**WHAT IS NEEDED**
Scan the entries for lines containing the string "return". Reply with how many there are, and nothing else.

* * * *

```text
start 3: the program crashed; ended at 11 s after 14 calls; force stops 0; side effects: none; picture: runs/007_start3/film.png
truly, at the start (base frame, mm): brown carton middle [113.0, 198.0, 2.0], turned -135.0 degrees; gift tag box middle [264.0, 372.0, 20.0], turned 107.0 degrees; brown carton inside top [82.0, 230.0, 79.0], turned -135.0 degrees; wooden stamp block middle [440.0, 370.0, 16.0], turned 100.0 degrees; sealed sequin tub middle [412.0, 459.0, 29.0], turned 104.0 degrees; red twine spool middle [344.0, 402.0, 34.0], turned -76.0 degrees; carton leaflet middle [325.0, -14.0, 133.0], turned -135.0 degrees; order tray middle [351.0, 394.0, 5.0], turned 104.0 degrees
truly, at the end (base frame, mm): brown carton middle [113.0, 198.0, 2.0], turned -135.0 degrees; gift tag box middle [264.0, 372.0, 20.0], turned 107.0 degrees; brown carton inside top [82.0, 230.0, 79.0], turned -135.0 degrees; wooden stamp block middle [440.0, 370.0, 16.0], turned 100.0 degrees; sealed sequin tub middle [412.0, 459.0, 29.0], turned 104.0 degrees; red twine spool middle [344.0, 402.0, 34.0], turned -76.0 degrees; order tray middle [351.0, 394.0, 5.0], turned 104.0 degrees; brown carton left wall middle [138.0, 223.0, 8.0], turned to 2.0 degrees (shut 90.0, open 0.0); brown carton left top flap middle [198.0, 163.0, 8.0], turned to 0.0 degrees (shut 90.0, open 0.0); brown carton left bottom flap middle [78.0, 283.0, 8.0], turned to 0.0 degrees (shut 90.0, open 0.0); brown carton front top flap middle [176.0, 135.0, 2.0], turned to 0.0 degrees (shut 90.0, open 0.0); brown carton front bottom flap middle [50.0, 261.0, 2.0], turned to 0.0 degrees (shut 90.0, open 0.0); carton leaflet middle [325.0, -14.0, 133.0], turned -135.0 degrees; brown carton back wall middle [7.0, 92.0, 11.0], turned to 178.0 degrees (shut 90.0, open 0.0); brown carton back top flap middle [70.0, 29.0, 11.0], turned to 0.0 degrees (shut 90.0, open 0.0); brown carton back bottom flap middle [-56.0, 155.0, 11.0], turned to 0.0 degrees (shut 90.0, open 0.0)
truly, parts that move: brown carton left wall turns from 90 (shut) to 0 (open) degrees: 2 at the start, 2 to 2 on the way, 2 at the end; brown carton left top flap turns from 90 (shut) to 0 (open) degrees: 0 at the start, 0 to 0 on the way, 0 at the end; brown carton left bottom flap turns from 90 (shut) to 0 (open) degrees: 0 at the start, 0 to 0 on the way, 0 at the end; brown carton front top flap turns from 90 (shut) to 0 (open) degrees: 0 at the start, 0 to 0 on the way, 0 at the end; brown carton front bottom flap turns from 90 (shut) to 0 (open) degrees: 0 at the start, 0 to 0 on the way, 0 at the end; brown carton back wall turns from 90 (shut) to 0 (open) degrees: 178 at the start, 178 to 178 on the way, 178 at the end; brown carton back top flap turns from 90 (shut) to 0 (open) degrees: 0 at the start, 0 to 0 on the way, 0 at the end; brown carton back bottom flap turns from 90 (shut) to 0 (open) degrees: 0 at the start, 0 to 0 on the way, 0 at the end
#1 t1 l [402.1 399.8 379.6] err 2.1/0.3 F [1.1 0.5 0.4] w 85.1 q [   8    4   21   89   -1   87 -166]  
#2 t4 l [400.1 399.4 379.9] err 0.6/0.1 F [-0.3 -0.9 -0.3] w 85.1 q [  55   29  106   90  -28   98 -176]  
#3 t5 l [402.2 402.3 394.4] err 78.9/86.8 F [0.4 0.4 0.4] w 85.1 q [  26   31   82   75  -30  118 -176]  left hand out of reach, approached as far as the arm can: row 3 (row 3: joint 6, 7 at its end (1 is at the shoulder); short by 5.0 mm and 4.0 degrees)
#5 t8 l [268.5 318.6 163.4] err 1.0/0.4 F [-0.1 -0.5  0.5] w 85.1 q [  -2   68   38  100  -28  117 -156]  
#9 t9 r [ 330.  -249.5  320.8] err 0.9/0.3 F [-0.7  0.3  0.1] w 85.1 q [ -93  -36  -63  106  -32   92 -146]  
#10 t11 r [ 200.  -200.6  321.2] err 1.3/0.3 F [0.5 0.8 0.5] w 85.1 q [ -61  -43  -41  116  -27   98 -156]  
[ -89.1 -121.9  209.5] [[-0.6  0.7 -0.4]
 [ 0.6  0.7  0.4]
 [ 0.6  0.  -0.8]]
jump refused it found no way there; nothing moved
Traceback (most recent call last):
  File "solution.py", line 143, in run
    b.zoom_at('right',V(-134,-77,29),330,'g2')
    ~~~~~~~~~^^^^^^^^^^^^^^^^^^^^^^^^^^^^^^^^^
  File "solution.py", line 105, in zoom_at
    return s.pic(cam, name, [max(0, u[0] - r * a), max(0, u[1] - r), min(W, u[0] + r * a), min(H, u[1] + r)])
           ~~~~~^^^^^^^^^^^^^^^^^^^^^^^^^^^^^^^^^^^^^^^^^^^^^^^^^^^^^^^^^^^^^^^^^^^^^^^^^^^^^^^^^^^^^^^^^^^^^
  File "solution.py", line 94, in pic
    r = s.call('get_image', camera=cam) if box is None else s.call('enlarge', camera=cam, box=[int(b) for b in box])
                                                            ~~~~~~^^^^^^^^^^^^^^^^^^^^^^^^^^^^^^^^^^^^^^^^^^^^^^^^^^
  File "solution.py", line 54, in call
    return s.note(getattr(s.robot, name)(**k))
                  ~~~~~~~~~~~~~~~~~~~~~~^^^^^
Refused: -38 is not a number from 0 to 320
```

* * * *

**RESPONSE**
2